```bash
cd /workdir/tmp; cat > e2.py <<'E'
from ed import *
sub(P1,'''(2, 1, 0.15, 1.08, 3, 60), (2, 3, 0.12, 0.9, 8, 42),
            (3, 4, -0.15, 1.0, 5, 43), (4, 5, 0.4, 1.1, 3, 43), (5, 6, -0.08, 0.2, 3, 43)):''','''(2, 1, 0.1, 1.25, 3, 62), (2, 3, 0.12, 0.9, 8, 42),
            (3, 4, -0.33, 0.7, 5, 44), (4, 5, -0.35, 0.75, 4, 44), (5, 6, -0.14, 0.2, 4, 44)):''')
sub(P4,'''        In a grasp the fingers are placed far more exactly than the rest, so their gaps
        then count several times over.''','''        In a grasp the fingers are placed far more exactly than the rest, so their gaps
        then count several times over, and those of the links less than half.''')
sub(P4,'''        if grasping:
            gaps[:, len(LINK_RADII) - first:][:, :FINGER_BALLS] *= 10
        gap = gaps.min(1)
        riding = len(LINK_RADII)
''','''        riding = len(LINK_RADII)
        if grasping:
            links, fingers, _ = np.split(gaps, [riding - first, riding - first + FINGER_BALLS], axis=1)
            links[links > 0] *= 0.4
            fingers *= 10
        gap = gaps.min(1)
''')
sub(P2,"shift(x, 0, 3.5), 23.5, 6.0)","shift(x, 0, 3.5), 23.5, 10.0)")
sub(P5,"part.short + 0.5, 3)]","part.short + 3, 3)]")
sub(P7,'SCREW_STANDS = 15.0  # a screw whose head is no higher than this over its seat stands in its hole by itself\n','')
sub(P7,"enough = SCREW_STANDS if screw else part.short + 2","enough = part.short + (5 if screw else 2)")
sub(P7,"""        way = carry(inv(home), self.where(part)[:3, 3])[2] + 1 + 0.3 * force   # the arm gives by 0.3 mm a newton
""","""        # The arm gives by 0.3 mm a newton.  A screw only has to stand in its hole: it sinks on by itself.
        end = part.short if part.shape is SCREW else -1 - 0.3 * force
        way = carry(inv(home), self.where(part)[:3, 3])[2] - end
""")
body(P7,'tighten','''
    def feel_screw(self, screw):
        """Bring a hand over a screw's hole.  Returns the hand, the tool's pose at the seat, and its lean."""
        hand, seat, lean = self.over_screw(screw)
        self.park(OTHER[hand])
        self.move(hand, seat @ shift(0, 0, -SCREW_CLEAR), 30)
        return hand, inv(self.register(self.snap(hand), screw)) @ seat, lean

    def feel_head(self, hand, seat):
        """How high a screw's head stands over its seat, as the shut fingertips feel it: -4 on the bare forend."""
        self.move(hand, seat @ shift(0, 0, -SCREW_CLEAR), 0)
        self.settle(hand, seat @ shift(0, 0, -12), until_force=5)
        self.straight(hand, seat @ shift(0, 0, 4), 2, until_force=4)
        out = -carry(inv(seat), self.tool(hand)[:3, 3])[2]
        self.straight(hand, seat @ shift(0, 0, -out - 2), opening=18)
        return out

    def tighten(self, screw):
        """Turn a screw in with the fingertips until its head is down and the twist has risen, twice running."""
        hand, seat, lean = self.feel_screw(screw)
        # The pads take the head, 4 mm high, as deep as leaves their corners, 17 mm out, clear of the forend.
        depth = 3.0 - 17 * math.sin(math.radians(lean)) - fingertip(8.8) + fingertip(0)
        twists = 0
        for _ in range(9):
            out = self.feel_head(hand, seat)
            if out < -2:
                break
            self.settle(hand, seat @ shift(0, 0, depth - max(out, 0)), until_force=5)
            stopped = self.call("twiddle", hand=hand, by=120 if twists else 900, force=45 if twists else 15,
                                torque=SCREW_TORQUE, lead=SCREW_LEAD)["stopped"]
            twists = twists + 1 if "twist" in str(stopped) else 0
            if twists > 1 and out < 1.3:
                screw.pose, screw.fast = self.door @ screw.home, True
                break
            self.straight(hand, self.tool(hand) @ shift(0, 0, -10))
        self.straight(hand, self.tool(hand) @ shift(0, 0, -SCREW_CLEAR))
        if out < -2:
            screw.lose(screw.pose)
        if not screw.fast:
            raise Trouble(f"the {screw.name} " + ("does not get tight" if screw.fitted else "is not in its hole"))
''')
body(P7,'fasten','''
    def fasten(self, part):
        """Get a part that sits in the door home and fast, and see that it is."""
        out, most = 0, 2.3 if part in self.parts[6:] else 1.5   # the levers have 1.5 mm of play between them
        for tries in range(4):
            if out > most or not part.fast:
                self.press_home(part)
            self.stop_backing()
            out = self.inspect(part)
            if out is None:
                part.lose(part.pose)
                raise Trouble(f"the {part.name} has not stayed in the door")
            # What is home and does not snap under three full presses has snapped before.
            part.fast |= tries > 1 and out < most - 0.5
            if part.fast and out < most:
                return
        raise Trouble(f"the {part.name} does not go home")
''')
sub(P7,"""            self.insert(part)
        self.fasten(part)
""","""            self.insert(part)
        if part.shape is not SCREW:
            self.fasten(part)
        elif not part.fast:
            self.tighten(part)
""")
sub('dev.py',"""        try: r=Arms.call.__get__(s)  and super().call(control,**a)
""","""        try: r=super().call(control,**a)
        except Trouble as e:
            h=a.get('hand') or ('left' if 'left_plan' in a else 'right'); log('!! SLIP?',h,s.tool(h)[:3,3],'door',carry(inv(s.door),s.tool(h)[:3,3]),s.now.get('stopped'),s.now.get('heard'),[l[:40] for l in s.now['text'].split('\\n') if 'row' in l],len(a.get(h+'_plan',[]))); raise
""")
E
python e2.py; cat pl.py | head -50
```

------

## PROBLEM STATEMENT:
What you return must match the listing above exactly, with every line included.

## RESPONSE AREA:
```bash
cd /workdir/tmp; cat > e2.py <<'E'
from ed import *
sub(P1,'''(2, 1, 0.15, 1.08, 3, 60), (2, 3, 0.12, 0.9, 8, 42),
            (3, 4, -0.15, 1.0, 5, 43), (4, 5, 0.4, 1.1, 3, 43), (5, 6, -0.08, 0.2, 3, 43)):''','''(2, 1, 0.1, 1.25, 3, 62), (2, 3, 0.12, 0.9, 8, 42),
            (3, 4, -0.33, 0.7, 5, 44), (4, 5, -0.35, 0.75, 4, 44), (5, 6, -0.14, 0.2, 4, 44)):''')
sub(P4,'''        In a grasp the fingers are placed far more exactly than the rest, so their gaps
        then count several times over.''','''        In a grasp the fingers are placed far more exactly than the rest, so their gaps
        then count several times over, and those of the links less than half.''')
sub(P4,'''        if grasping:
            gaps[:, len(LINK_RADII) - first:][:, :FINGER_BALLS] *= 10
        gap = gaps.min(1)
        riding = len(LINK_RADII)
''','''        riding = len(LINK_RADII)
        if grasping:
            links, fingers, _ = np.split(gaps, [riding - first, riding - first + FINGER_BALLS], axis=1)
            links[links > 0] *= 0.4
            fingers *= 10
        gap = gaps.min(1)
''')
sub(P2,"shift(x, 0, 3.5), 23.5, 6.0)","shift(x, 0, 3.5), 23.5, 10.0)")
sub(P5,"part.short + 0.5, 3)]","part.short + 3, 3)]")
sub(P7,'SCREW_STANDS = 15.0  # a screw whose head is no higher than this over its seat stands in its hole by itself\n','')
sub(P7,"enough = SCREW_STANDS if screw else part.short + 2","enough = part.short + (5 if screw else 2)")
sub(P7,"""        way = carry(inv(home), self.where(part)[:3, 3])[2] + 1 + 0.3 * force   # the arm gives by 0.3 mm a newton
""","""        # The arm gives by 0.3 mm a newton.  A screw only has to stand in its hole: it sinks on by itself.
        end = part.short if part.shape is SCREW else -1 - 0.3 * force
        way = carry(inv(home), self.where(part)[:3, 3])[2] - end
""")
body(P7,'tighten','''
    def feel_screw(self, screw):
        """Bring a hand over a screw's hole.  Returns the hand, the tool's pose at the seat, and its lean."""
        hand, seat, lean = self.over_screw(screw)
        self.park(OTHER[hand])
        self.move(hand, seat @ shift(0, 0, -SCREW_CLEAR), 30)
        return hand, inv(self.register(self.snap(hand), screw)) @ seat, lean

    def feel_head(self, hand, seat):
        """How high a screw's head stands over its seat, as the shut fingertips feel it: -4 on the bare forend."""
        self.move(hand, seat @ shift(0, 0, -SCREW_CLEAR), 0)
        self.settle(hand, seat @ shift(0, 0, -12), until_force=5)
        self.straight(hand, seat @ shift(0, 0, 4), 2, until_force=4)
        out = -carry(inv(seat), self.tool(hand)[:3, 3])[2]
        self.straight(hand, seat @ shift(0, 0, -out - 2), opening=18)
        return out

    def tighten(self, screw):
        """Turn a screw in with the fingertips until its head is down and the twist has risen, twice running."""
        hand, seat, lean = self.feel_screw(screw)
        # The pads take the head, 4 mm high, as deep as leaves their corners, 17 mm out, clear of the forend.
        depth = 3.0 - 17 * math.sin(math.radians(lean)) - fingertip(8.8) + fingertip(0)
        twists = 0
        for _ in range(9):
            out = self.feel_head(hand, seat)
            if out < -2:
                break
            self.settle(hand, seat @ shift(0, 0, depth - max(out, 0)), until_force=5)
            stopped = self.call("twiddle", hand=hand, by=120 if twists else 900, force=45 if twists else 15,
                                torque=SCREW_TORQUE, lead=SCREW_LEAD)["stopped"]
            twists = twists + 1 if "twist" in str(stopped) else 0
            if twists > 1 and out < 1.3:
                screw.pose, screw.fast = self.door @ screw.home, True
                break
            self.straight(hand, self.tool(hand) @ shift(0, 0, -10))
        self.straight(hand, self.tool(hand) @ shift(0, 0, -SCREW_CLEAR))
        if out < -2:
            screw.lose(screw.pose)
        if not screw.fast:
            raise Trouble(f"the {screw.name} " + ("does not get tight" if screw.fitted else "is not in its hole"))
''')
body(P7,'fasten','''
    def fasten(self, part):
        """Get a part that sits in the door home and fast, and see that it is."""
        out, most = 0, 2.3 if part in self.parts[6:] else 1.5   # the levers have 1.5 mm of play between them
        for tries in range(4):
            if out > most or not part.fast:
                self.press_home(part)
            self.stop_backing()
            out = self.inspect(part)
            if out is None:
                part.lose(part.pose)
                raise Trouble(f"the {part.name} has not stayed in the door")
            # What is home and does not snap under three full presses has snapped before.
            part.fast |= tries > 1 and out < most - 0.5
            if part.fast and out < most:
                return
        raise Trouble(f"the {part.name} does not go home")
''')
sub(P7,"""            self.insert(part)
        self.fasten(part)
""","""            self.insert(part)
        if part.shape is not SCREW:
            self.fasten(part)
        elif not part.fast:
            self.tighten(part)
""")
sub('dev.py',"""        try: r=Arms.call.__get__(s)  and super().call(control,**a)
""","""        try: r=super().call(control,**a)
        except Trouble as e:
            h=a.get('hand') or ('left' if 'left_plan' in a else 'right'); log('!! SLIP?',h,s.tool(h)[:3,3],'door',carry(inv(s.door),s.tool(h)[:3,3]),s.now.get('stopped'),s.now.get('heard'),[l[:40] for l in s.now['text'].split('\\n') if 'row' in l],len(a.get(h+'_plan',[]))); raise
""")
E
python e2.py; cat pl.py | head -50
```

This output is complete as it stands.